The restrictions imposed in the joint inspection report, which is now a part of the Divisional Level Committee's report and is also a part of Trade Tax Tribunal's order is not proper. It has erroneously restricted the expansion up to 1999 in sugar mill Asmoli, Moradabad, Rauzagaon, Barabanki and in case of chemical division of the company up to 1998. This restriction of expansion is not provided in the notification. In my opinion this order has been passed in a manner as if the Tribunal is sitting in appeal over the decision of the honourable Supreme Court dated December 9, 2004 ([2005] 139 STC 269) passed in Civil Appeal No. 6635 of 2003. The relevant portion of the honourable Supreme Court's order is quoted below : "The Committee will also have to determine to what extent there has been expansion, modernization and/or diversification after December 1, 1994 and before March 31, 2000." The above directions have not been implemented in its true spirit. Any expansion undertaken by the revisionist during the period December 1, 1994 to March 31, 2000 is to be considered for allowing the benefit. A perusal of the certificate issued by the Divisional Level Committee for chemical shows that it had considered the period of expansion up to March 31, 2000 and granted the benefit from May 15, 2000 to March 31, 2012 for acetic acid, acetaldehyde, acetic anhydride and alcohol. Therefore, the observations in the joint inspection report to this extent that the period of expansion is to be taken up to 1998 has not been accepted by the Divisional Level Committee while issuing eligibility certificate. The Divisional Level Committee taking the contrary view for the purpose of considering the additional fixed capital investment up to 1998 in chemical plant instead of considering the investment made up to March 31, 2000 the relevant period. Clear specific directions of the Supreme Court of India in its judgment have been excluded from consideration. It is noteworthy that the benefits granted to each factory and commodity wise is against the spirit of notification dated February 21, 1997 as also against the spirit of section 4A and this is clear from the decision rendered by the honourable Supreme Court on December 9, 2004 ([2005] 139 STC 269) in the case filed by the Revenue against the revisionist.

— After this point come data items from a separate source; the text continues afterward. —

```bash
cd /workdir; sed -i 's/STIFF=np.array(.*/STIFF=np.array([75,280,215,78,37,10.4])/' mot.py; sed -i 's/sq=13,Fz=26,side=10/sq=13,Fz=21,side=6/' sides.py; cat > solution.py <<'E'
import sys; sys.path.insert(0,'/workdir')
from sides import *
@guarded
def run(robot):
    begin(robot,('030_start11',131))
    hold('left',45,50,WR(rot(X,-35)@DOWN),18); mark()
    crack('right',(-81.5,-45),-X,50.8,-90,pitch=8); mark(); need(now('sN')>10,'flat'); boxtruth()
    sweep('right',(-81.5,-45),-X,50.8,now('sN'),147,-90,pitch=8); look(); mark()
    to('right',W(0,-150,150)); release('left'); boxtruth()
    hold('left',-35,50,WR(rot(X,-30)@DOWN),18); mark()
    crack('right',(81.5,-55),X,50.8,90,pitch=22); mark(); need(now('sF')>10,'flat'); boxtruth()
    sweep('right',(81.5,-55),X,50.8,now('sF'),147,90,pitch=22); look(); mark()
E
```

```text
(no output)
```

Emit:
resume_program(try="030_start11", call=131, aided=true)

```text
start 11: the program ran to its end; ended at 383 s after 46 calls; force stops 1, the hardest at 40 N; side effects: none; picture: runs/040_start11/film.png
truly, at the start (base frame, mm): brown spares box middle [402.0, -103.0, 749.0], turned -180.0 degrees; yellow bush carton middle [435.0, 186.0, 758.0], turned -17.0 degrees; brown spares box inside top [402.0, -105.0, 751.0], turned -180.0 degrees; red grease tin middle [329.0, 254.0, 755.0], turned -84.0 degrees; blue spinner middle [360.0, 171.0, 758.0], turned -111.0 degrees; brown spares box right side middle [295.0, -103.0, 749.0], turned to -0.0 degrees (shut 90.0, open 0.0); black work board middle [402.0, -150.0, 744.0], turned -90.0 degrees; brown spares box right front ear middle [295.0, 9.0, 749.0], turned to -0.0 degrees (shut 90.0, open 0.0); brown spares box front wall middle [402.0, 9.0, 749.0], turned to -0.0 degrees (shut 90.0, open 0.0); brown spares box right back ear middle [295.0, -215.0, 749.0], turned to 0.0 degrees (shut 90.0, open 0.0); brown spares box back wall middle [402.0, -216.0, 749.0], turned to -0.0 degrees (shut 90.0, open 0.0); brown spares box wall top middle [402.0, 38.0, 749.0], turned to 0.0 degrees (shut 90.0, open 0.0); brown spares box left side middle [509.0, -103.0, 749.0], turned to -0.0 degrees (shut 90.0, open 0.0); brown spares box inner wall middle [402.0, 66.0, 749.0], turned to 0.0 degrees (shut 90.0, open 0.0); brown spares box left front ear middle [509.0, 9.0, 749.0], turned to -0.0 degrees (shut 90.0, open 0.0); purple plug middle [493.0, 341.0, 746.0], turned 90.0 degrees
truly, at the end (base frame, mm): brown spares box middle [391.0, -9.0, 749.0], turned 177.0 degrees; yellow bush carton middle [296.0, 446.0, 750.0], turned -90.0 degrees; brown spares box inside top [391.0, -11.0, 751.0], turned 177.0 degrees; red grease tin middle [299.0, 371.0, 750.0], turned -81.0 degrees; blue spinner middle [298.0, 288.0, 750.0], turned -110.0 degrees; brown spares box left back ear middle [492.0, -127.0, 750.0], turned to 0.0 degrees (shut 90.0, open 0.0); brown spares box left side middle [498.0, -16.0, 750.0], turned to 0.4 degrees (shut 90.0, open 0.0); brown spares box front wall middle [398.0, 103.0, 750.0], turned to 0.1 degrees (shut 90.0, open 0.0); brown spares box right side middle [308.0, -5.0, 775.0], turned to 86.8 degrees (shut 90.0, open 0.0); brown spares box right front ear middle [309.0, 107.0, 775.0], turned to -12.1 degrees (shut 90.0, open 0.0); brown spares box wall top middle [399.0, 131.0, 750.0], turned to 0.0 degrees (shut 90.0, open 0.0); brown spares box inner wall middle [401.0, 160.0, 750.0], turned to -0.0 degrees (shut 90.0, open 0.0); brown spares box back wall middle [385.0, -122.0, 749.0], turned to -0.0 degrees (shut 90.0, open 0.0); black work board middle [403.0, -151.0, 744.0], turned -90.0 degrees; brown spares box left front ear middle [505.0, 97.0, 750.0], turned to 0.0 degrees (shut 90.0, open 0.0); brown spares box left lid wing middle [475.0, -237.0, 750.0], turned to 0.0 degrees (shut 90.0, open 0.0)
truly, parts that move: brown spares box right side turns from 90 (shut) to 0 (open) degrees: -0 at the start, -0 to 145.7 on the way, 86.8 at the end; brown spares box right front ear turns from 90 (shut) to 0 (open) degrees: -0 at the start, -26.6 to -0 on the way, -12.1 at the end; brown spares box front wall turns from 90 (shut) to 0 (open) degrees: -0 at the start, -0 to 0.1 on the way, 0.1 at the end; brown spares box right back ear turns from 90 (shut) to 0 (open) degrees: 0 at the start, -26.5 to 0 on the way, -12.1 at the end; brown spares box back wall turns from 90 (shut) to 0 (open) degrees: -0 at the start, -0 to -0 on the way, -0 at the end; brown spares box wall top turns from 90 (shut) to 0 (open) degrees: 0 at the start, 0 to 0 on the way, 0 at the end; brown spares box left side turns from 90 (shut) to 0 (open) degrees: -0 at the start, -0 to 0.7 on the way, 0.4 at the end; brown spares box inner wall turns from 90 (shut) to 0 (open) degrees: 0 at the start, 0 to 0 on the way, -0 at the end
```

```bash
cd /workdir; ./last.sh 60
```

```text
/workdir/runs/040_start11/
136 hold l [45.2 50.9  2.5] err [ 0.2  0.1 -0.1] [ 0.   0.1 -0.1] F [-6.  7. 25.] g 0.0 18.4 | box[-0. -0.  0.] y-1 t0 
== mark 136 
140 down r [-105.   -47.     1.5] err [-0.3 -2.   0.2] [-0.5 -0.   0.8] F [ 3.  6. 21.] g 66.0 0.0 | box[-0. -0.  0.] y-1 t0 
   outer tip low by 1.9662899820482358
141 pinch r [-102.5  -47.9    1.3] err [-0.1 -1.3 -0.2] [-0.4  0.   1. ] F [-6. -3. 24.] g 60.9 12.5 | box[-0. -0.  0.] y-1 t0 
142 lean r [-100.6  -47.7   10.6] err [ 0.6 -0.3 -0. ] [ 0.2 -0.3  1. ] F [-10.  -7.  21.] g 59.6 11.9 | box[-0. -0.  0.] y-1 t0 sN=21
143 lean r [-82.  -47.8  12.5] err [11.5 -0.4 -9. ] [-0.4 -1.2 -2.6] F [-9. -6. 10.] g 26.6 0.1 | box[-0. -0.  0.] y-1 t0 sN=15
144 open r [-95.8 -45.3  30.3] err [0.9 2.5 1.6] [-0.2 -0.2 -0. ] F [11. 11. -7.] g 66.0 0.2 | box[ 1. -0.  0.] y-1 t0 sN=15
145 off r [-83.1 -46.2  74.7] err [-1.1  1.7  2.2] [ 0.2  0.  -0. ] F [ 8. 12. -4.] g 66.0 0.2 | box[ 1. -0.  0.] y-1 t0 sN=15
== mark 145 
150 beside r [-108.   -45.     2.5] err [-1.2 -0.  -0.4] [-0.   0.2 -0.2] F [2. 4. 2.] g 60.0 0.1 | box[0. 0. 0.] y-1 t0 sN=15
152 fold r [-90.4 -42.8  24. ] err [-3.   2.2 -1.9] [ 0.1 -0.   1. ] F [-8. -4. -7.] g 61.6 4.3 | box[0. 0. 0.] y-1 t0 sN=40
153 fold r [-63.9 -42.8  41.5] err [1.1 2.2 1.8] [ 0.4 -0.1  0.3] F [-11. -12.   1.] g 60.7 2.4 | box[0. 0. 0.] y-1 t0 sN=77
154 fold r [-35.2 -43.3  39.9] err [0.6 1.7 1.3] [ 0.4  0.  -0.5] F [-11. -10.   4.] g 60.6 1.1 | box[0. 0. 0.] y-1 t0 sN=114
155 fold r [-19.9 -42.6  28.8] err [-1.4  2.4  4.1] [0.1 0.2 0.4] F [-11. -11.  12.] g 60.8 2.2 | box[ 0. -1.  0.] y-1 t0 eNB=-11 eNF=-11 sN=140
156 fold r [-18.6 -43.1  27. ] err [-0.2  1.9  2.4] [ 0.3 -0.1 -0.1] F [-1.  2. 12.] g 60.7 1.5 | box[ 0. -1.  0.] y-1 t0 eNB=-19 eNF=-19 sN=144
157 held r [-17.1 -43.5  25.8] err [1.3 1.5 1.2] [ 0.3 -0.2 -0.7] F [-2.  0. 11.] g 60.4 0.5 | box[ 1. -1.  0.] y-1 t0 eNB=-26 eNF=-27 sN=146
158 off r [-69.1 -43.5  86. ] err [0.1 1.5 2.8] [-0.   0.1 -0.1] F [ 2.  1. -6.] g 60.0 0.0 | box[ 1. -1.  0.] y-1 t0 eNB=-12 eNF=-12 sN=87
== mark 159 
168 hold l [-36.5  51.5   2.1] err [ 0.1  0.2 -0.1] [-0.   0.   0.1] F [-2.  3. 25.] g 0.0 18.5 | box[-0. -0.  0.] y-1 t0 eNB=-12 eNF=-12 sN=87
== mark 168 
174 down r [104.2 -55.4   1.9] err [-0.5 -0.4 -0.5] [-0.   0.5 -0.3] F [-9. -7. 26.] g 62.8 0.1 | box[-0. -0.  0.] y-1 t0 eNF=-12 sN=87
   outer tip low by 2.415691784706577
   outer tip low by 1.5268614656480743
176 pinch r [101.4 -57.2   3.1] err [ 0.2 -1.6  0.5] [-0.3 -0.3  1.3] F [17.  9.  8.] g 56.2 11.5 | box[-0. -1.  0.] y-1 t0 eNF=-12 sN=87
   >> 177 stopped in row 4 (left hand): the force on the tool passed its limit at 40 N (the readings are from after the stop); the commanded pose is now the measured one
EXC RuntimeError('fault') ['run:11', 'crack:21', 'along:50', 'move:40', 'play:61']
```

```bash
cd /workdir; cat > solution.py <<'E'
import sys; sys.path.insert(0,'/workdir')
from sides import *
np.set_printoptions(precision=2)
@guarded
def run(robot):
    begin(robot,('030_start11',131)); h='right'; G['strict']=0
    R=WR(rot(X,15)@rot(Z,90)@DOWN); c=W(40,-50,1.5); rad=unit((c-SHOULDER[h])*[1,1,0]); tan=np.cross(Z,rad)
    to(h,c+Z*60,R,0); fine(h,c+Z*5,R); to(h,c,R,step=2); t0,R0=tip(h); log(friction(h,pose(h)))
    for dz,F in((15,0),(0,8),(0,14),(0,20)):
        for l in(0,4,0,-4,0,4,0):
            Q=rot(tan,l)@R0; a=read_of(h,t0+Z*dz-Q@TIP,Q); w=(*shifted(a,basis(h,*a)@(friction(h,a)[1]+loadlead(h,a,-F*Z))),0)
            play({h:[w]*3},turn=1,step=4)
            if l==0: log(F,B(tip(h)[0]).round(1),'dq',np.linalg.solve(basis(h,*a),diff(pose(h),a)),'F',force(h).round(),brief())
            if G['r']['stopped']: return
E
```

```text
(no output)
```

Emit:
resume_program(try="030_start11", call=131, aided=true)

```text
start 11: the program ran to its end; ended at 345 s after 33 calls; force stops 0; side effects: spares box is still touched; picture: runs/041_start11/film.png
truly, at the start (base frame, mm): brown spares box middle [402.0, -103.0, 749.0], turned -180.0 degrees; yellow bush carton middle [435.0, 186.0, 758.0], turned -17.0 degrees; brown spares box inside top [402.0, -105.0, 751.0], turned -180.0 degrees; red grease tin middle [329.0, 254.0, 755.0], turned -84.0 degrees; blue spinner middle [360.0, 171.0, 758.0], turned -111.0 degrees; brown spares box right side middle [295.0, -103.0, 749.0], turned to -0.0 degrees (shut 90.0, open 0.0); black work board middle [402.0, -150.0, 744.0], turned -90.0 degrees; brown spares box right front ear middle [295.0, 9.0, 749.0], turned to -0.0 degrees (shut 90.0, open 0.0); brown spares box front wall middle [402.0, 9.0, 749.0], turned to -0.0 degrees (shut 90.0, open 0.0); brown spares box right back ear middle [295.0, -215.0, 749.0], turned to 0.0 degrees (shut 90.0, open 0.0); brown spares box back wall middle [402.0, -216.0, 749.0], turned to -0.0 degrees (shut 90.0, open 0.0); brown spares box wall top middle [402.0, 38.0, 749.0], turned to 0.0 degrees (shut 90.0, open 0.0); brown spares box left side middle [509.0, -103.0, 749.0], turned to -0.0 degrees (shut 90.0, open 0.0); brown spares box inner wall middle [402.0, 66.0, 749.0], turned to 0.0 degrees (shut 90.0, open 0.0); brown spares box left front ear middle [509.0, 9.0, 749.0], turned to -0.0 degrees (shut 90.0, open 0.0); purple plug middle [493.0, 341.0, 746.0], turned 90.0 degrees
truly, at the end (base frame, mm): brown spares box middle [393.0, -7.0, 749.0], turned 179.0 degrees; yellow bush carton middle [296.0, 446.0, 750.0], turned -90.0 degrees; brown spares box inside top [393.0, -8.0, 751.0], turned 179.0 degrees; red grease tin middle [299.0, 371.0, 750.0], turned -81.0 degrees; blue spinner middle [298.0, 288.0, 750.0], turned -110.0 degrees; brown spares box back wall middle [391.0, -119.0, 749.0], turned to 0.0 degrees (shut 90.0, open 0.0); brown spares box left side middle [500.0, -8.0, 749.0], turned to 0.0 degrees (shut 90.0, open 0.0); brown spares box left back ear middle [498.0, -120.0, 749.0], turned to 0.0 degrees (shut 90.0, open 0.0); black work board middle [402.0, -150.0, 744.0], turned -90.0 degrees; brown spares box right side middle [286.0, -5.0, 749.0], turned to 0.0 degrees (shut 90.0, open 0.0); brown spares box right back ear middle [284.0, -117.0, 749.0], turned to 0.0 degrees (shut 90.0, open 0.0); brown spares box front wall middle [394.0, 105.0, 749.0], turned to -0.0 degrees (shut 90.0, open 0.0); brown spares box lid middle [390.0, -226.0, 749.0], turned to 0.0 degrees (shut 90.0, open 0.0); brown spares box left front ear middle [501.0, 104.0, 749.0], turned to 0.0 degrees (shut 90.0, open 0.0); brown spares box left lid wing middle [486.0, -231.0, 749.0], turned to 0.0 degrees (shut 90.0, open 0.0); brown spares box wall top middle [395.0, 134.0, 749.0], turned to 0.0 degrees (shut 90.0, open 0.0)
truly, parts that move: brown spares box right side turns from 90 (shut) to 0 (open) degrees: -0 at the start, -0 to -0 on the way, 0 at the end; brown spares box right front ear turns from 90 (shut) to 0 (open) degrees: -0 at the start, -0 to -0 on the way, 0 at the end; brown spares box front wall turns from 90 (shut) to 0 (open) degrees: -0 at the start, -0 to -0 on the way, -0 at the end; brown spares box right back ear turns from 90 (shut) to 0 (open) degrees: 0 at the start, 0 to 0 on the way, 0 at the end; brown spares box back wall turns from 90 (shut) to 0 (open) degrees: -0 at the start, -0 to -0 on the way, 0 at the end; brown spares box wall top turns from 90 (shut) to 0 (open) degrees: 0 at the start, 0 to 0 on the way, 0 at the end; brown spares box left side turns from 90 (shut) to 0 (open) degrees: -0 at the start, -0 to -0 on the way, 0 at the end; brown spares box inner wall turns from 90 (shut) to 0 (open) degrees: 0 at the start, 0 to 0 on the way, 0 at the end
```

In the said judgment the honourable Supreme Court while considering clause (c) of section 4A(6)(5) has decided that it is not necessary for the authorities to decide whether the production capacity had increased by twenty-five per cent in the undertaking or a unit is to be considered. Even if production capacity of only the unit/units, in which expansion, modernization or diversification has taken place, is to be taken into account then also it would not show that the entire investment is to be only in one unit. The very fact that this clause is dealing with all the aspects, i.e., expansion, modernization and diversification shows that in most cases they would be in separate units. Further the honourable Supreme Court has decided that undoubtedly the industrial undertaking may diversify in any of the units but it does not mean that it is the unit and not the industrial undertaking which is diversifying. In the company, production has certainly increased by enhancing the crushing capacity. It is the result of modernization, diversification, development and substantial investment. The honourable Supreme Court while considering sub-clause (d) of section 4A(6)(5) expressed its view that clause (d) makes it clear that it is the industrial undertaking and not a unit which is making the additional fixed capital investment. Thus it is the company who has to arrange for the additional fixed capital and deduction of depreciation is not necessary. It is the company which has made the investment and it is the company which is paying tax and would be getting the benefits of exemption. The honourable Supreme Court while considering sub-clause (e) of section 4A(6)(5) has decided the location of units at different places of industrial undertaking is in the contest of expansion, diversification and modernization refers the term "unit" it refers to industrial undertaking. Thus an expansion of one unit at the same location or a modernization of any unit or a diversification in an existing unit would suffice. A new unit may not be at a different place but an expansion, modernization must be at the place/places where the existing units of the industrial undertaking are situated and operative.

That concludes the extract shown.